Not in all countries. Some crucial markets, such as Japan and China, are returning but slowly. In Japan, outbound traffic is a third of what it was before Covid-19 hit.

Likewise, in China, the numbers going abroad are returning but they are still short of their pre-outbreak highs. They are likely to recover and then go on again, to new peaks, as the population becomes wealthier and older, and more inclined to venture overseas on holiday.

There are still plenty of economies in the world that rely heavily on cash. They may lack the technology or the local population is resistant to change – they like sticking to cash because it affords security and anonymity. It leaves no trail.

Also, cash is easier to manage. “Typically, cards highlight how much I’ve spent when what I’d like to know is how much I’ve got left,” says Wazacz. “Younger people are using cash to budget with.”

The world, too, lacks a unified payments system and there is no sign of one developing. Countries will take some cards, not others, or they can be used only in hotels and at ATMs.

Even the folk from the most theoretically advanced cashless societies, the Nordic nations, use hard money when journeying abroad. Currency exchanges at Oslo Airport are hugely busy.

Norwegians, it seems, will pay for everything via electronic transfer or cards or phone or watch when at home, but when going to Bali, say, on holiday, they will want cash, they’re not confident cashless will work there.

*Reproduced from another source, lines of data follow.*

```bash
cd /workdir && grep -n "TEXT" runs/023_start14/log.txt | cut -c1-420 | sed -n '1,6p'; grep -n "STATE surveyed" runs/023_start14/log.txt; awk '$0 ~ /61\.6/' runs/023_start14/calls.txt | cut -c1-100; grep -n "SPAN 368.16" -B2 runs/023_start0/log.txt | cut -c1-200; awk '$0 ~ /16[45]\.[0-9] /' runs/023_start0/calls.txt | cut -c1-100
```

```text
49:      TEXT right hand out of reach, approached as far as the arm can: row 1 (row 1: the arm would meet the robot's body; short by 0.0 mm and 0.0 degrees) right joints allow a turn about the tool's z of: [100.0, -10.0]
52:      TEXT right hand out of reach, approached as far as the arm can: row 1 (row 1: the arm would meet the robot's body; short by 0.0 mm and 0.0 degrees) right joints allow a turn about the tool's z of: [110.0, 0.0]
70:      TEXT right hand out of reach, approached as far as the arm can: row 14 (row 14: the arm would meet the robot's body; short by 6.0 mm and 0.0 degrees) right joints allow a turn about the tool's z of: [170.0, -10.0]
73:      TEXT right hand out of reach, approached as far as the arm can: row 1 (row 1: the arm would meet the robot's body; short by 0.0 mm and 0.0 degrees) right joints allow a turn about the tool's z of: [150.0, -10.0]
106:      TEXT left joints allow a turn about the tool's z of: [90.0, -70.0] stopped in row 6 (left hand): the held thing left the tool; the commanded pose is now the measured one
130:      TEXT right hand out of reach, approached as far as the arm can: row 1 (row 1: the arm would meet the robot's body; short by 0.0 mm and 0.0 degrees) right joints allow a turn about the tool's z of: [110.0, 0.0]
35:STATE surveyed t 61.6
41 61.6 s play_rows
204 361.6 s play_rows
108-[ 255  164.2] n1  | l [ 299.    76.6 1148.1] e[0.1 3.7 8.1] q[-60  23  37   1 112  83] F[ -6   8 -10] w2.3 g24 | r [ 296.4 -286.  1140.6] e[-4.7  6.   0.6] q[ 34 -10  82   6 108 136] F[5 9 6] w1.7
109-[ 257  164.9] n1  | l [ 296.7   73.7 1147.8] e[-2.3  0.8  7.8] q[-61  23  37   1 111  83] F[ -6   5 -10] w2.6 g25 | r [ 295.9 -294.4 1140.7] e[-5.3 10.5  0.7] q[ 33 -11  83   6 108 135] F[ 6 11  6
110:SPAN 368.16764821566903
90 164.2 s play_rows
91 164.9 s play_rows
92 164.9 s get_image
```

Increasingly, people are travelling with a mix of cash and cards. Travelex has its own Money Card. The traveller puts money on the card, which operates like a normal plastic card. It is secure, same as the old travellers’ cheques, and it enables them to keep their travel expenditure separate from their normal budget.

“People like that, they don’t like mixing their travel money with their day-to-day spending,” says Wazacz. This summer, 15 per cent to 20 per cent of Travelex sales at Heathrow will be of Money Cards.

There’s no doubt cash is receding, but slowly, very slowly. Wazacz’s prediction? “It will be a long, long time before cash disappears.” He is smiling as he says it, as well he might.